When making an API call, you may pass CreatePredictorRequest data as a hash:

{
  predictor_name: "Name", # required
  algorithm_arn: "Arn",
  forecast_horizon: 1, # required
  perform_auto_ml: false,
  perform_hpo: false,
  training_parameters: {
    "ParameterKey" => "ParameterValue",
  },
  evaluation_parameters: {
    number_of_backtest_windows: 1,
    back_test_window_offset: 1,
  },
  hpo_config: {
    parameter_ranges: {
      categorical_parameter_ranges: [
        {
          name: "Name", # required
          values: ["Value"], # required
        },
      ],
      continuous_parameter_ranges: [
        {
          name: "Name", # required
          max_value: 1.0, # required
          min_value: 1.0, # required
          scaling_type: "Auto", # accepts Auto, Linear, Logarithmic, ReverseLogarithmic
        },
      ],
      integer_parameter_ranges: [
        {
          name: "Name", # required
          max_value: 1, # required
          min_value: 1, # required
          scaling_type: "Auto", # accepts Auto, Linear, Logarithmic, ReverseLogarithmic
        },
      ],
    },
  },
  input_data_config: { # required
    dataset_group_arn: "Arn", # required
    supplementary_features: [
      {
        name: "Name", # required
        value: "Value", # required
      },
    ],
  },
  featurization_config: { # required
    forecast_frequency: "Frequency", # required
    forecast_dimensions: ["Name"],
    featurizations: [
      {
        attribute_name: "Name", # required
        featurization_pipeline: [
          {
            featurization_method_name: "filling", # required, accepts filling
            featurization_method_parameters: {
              "ParameterKey" => "ParameterValue",
            },
          },
        ],
      },
    ],
  },
  encryption_config: {
    role_arn: "Arn", # required
    kms_key_arn: "KMSKeyArn", # required
  },
}

Instance Attribute Summary collapse

Instance Attribute Details

#algorithm_arnString

The Amazon Resource Name (ARN) of the algorithm to use for model training.
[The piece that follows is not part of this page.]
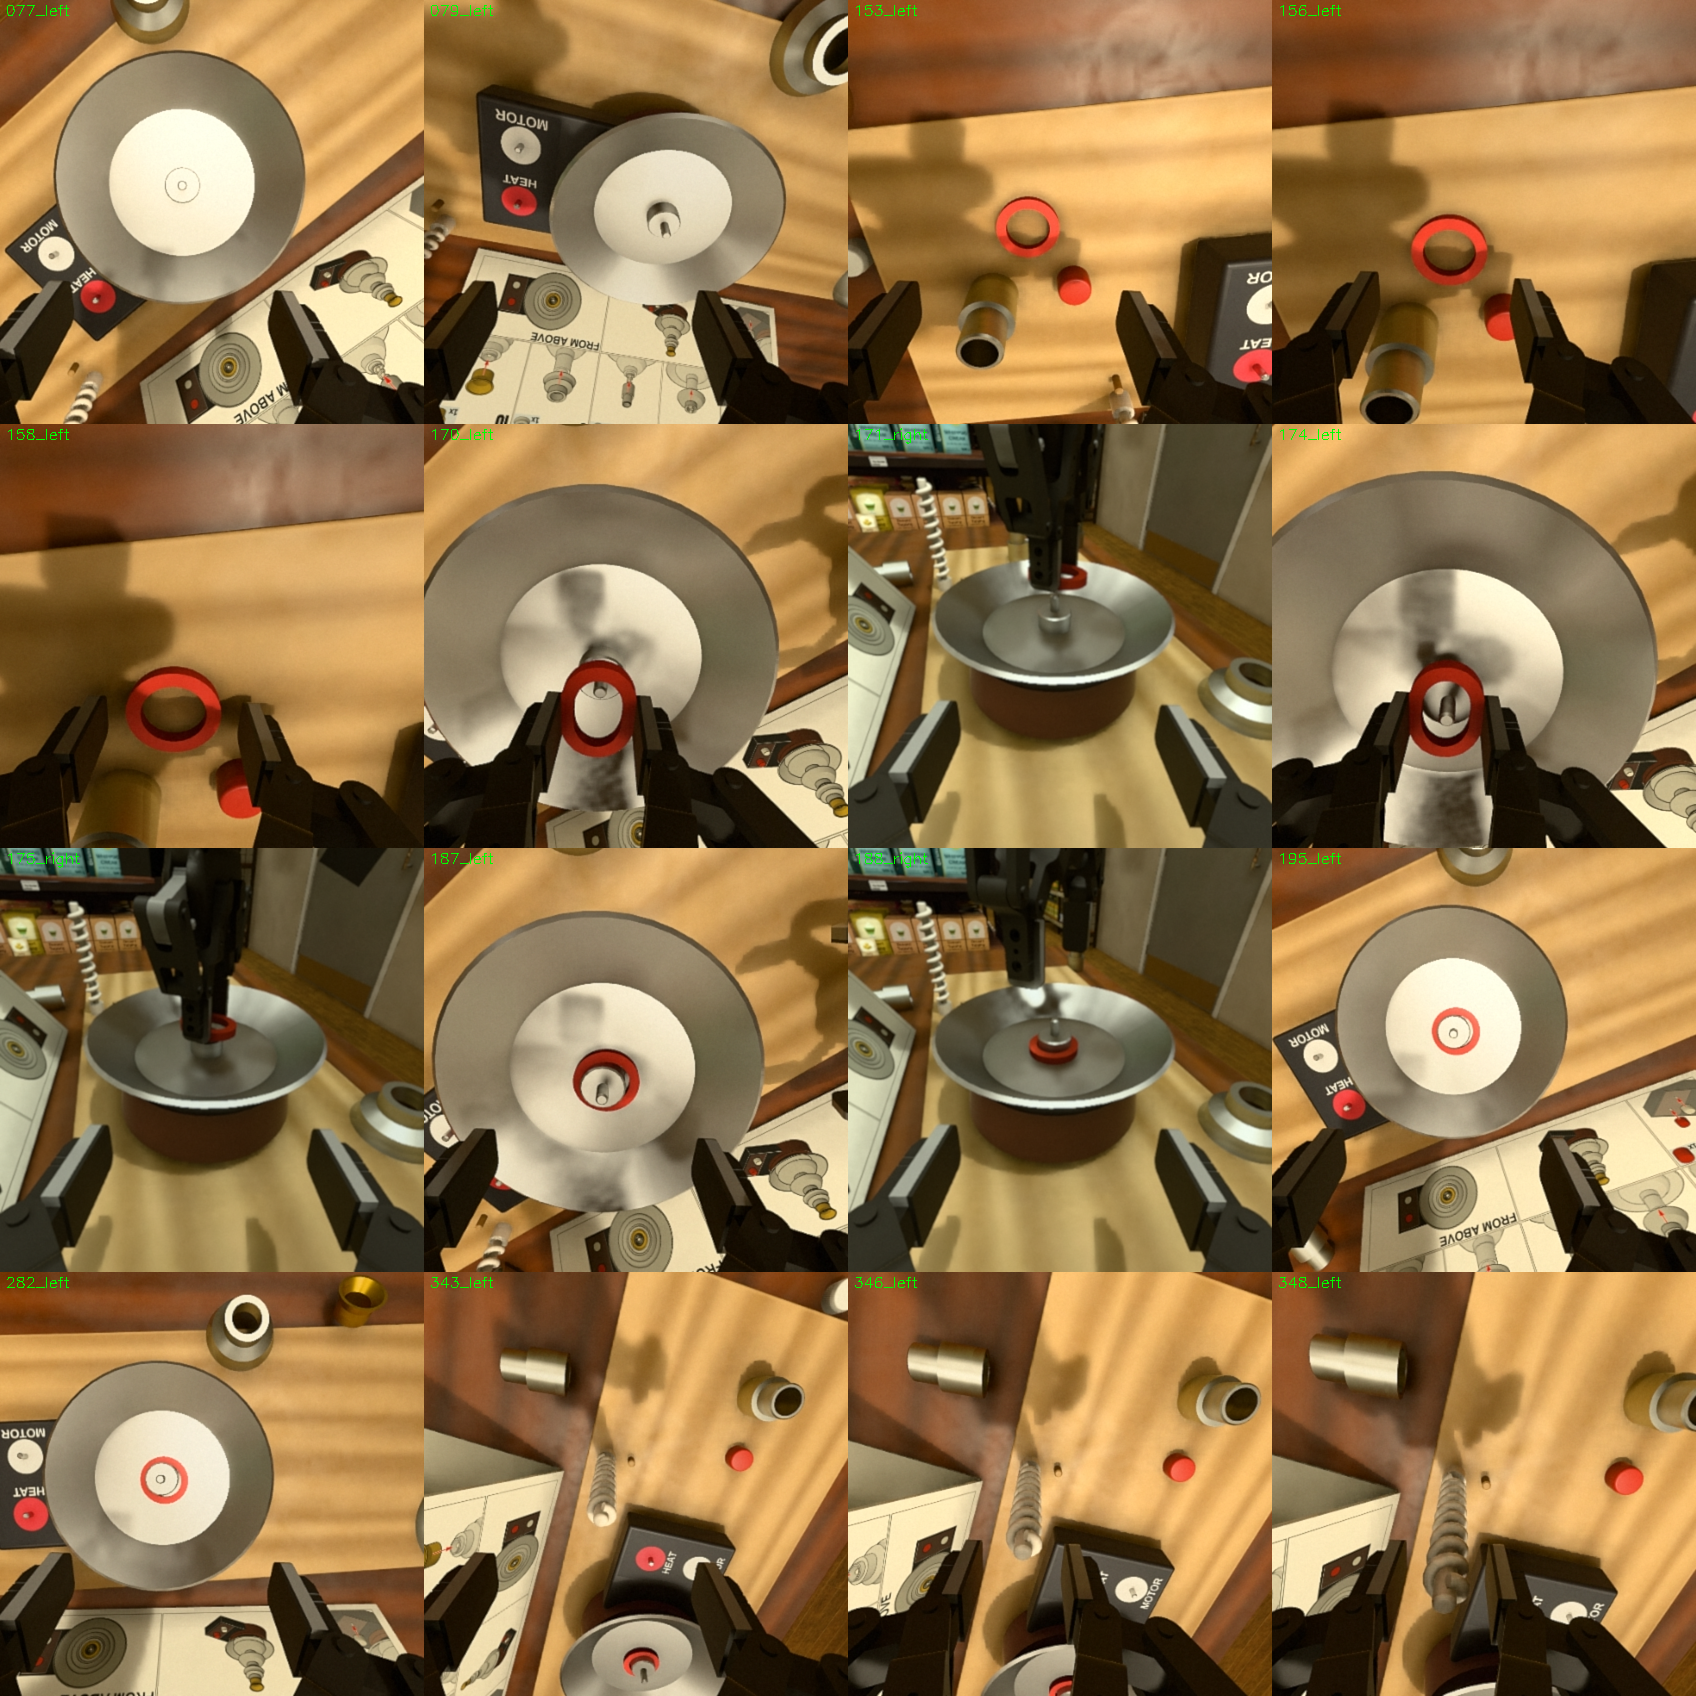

Required if PerformAutoML is not set to true.

Supported algorithms

  • arn:aws:forecast:::algorithm/ARIMA

  • arn:aws:forecast:::algorithm/Deep_AR_Plus

    - supports hyperparameter optimization (HPO)

  • arn:aws:forecast:::algorithm/ETS

  • arn:aws:forecast:::algorithm/NPTS

  • arn:aws:forecast:::algorithm/Prophet

Returns:

  • (String)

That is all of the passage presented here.